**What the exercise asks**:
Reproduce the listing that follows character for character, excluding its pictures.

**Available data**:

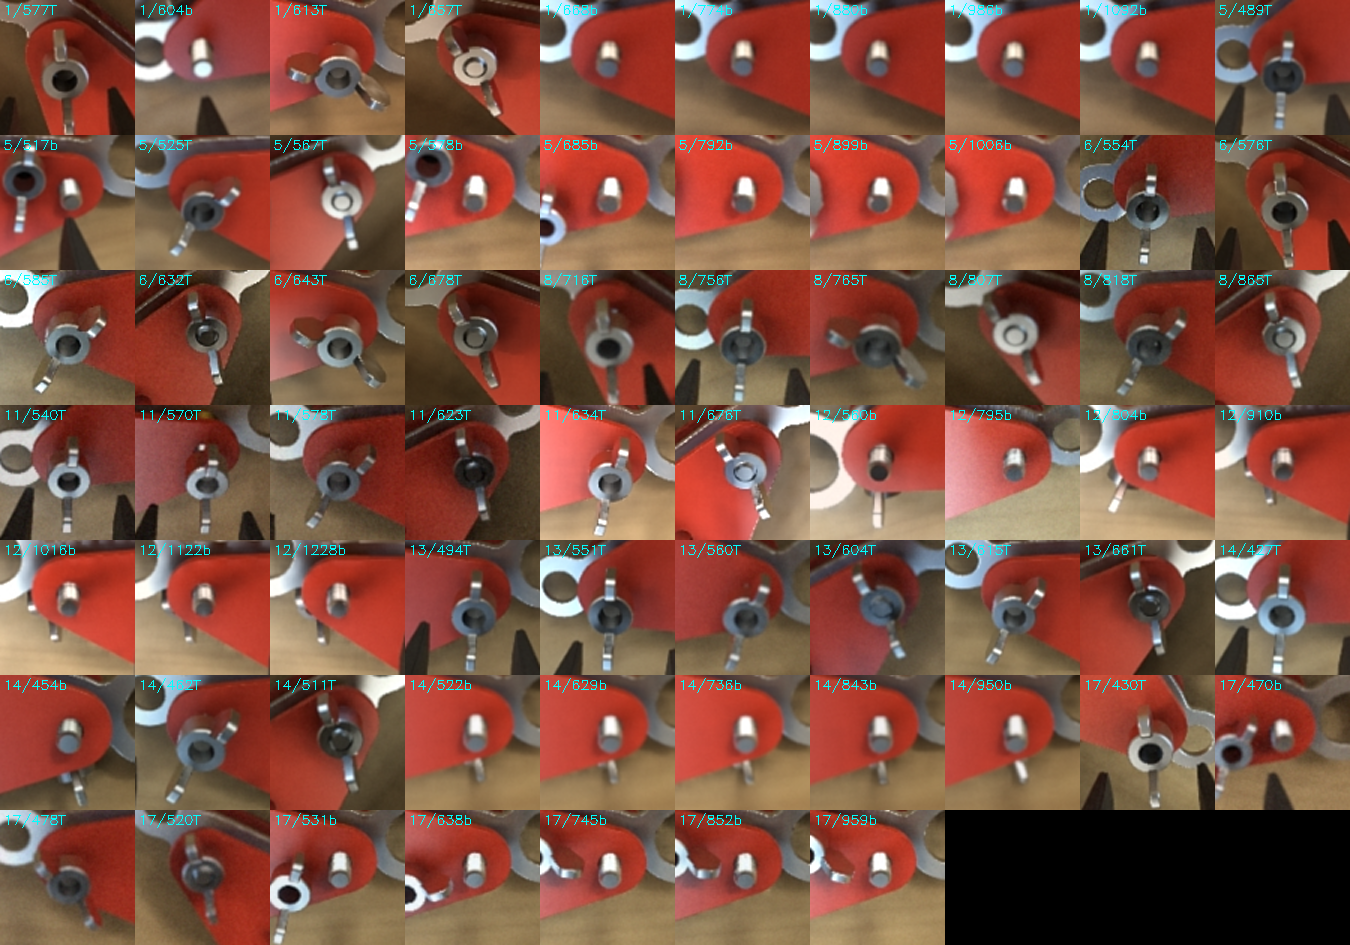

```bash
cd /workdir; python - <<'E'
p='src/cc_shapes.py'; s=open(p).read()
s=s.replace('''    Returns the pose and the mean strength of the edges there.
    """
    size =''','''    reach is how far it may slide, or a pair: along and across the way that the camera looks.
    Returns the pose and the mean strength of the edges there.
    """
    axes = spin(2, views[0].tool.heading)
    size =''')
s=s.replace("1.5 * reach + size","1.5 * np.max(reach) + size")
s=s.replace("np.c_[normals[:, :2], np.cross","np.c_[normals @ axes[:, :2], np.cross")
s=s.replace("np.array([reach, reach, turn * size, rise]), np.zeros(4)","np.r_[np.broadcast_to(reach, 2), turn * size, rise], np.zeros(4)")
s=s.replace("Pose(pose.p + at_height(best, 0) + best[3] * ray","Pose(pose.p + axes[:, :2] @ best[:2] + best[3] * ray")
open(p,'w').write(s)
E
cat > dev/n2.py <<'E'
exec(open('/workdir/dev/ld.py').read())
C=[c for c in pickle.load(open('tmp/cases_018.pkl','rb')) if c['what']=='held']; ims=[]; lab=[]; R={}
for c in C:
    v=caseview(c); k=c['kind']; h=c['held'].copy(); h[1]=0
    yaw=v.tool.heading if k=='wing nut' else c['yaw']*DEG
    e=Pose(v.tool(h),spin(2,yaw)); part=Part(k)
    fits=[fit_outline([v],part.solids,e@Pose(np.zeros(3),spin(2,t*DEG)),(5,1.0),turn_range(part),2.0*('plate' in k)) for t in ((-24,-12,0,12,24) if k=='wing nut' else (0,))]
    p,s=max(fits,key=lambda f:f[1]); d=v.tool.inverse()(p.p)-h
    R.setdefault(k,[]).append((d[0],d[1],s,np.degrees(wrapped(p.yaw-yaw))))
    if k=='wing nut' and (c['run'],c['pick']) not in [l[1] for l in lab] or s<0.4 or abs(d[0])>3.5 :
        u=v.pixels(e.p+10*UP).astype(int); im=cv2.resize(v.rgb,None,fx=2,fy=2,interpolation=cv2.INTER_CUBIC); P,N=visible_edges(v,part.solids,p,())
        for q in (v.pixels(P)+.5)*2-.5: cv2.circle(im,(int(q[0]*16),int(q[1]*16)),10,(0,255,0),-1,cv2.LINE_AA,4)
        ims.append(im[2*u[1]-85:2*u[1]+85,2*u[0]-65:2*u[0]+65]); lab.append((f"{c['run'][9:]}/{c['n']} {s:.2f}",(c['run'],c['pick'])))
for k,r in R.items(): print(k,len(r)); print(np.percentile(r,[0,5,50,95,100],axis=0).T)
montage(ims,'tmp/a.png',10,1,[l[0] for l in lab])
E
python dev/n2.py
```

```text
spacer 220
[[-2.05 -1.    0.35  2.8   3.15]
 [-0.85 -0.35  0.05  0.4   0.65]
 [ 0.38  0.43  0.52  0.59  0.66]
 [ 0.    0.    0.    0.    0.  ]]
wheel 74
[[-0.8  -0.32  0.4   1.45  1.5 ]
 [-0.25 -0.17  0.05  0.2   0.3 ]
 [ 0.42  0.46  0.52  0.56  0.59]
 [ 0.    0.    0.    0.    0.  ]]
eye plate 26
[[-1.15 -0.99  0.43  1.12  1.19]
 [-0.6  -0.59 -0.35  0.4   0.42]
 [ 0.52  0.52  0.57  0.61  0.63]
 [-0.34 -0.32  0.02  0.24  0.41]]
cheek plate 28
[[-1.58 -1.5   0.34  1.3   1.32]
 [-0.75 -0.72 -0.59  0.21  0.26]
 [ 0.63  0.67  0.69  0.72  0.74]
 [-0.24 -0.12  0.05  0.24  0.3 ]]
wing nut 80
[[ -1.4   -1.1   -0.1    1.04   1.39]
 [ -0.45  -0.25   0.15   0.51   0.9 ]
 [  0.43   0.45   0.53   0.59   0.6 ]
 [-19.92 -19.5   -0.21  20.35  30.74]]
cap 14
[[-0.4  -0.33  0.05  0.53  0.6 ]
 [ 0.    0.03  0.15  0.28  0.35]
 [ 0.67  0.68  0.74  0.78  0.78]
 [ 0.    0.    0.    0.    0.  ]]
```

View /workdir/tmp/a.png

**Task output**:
```bash
cd /workdir; python - <<'E'
p='src/cc_shapes.py'; s=open(p).read()
s=s.replace('''    Returns the pose and the mean strength of the edges there.
    """
    size =''','''    reach is how far it may slide, or a pair: along and across the way that the camera looks.
    Returns the pose and the mean strength of the edges there.
    """
    axes = spin(2, views[0].tool.heading)
    size =''')
s=s.replace("1.5 * reach + size","1.5 * np.max(reach) + size")
s=s.replace("np.c_[normals[:, :2], np.cross","np.c_[normals @ axes[:, :2], np.cross")
s=s.replace("np.array([reach, reach, turn * size, rise]), np.zeros(4)","np.r_[np.broadcast_to(reach, 2), turn * size, rise], np.zeros(4)")
s=s.replace("Pose(pose.p + at_height(best, 0) + best[3] * ray","Pose(pose.p + axes[:, :2] @ best[:2] + best[3] * ray")
open(p,'w').write(s)
E
cat > dev/n2.py <<'E'
exec(open('/workdir/dev/ld.py').read())
C=[c for c in pickle.load(open('tmp/cases_018.pkl','rb')) if c['what']=='held']; ims=[]; lab=[]; R={}
for c in C:
    v=caseview(c); k=c['kind']; h=c['held'].copy(); h[1]=0
    yaw=v.tool.heading if k=='wing nut' else c['yaw']*DEG
    e=Pose(v.tool(h),spin(2,yaw)); part=Part(k)
    fits=[fit_outline([v],part.solids,e@Pose(np.zeros(3),spin(2,t*DEG)),(5,1.0),turn_range(part),2.0*('plate' in k)) for t in ((-24,-12,0,12,24) if k=='wing nut' else (0,))]
    p,s=max(fits,key=lambda f:f[1]); d=v.tool.inverse()(p.p)-h
    R.setdefault(k,[]).append((d[0],d[1],s,np.degrees(wrapped(p.yaw-yaw))))
    if k=='wing nut' and (c['run'],c['pick']) not in [l[1] for l in lab] or s<0.4 or abs(d[0])>3.5 :
        u=v.pixels(e.p+10*UP).astype(int); im=cv2.resize(v.rgb,None,fx=2,fy=2,interpolation=cv2.INTER_CUBIC); P,N=visible_edges(v,part.solids,p,())
        for q in (v.pixels(P)+.5)*2-.5: cv2.circle(im,(int(q[0]*16),int(q[1]*16)),10,(0,255,0),-1,cv2.LINE_AA,4)
        ims.append(im[2*u[1]-85:2*u[1]+85,2*u[0]-65:2*u[0]+65]); lab.append((f"{c['run'][9:]}/{c['n']} {s:.2f}",(c['run'],c['pick'])))
for k,r in R.items(): print(k,len(r)); print(np.percentile(r,[0,5,50,95,100],axis=0).T)
montage(ims,'tmp/a.png',10,1,[l[0] for l in lab])
E
python dev/n2.py
```

```text
spacer 220
[[-2.05 -1.    0.35  2.8   3.15]
 [-0.85 -0.35  0.05  0.4   0.65]
 [ 0.38  0.43  0.52  0.59  0.66]
 [ 0.    0.    0.    0.    0.  ]]
wheel 74
[[-0.8  -0.32  0.4   1.45  1.5 ]
 [-0.25 -0.17  0.05  0.2   0.3 ]
 [ 0.42  0.46  0.52  0.56  0.59]
 [ 0.    0.    0.    0.    0.  ]]
eye plate 26
[[-1.15 -0.99  0.43  1.12  1.19]
 [-0.6  -0.59 -0.35  0.4   0.42]
 [ 0.52  0.52  0.57  0.61  0.63]
 [-0.34 -0.32  0.02  0.24  0.41]]
cheek plate 28
[[-1.58 -1.5   0.34  1.3   1.32]
 [-0.75 -0.72 -0.59  0.21  0.26]
 [ 0.63  0.67  0.69  0.72  0.74]
 [-0.24 -0.12  0.05  0.24  0.3 ]]
wing nut 80
[[ -1.4   -1.1   -0.1    1.04   1.39]
 [ -0.45  -0.25   0.15   0.51   0.9 ]
 [  0.43   0.45   0.53   0.59   0.6 ]
 [-19.92 -19.5   -0.21  20.35  30.74]]
cap 14
[[-0.4  -0.33  0.05  0.53  0.6 ]
 [ 0.    0.03  0.15  0.28  0.35]
 [ 0.67  0.68  0.74  0.78  0.78]
 [ 0.    0.    0.    0.    0.  ]]
```

View /workdir/tmp/a.png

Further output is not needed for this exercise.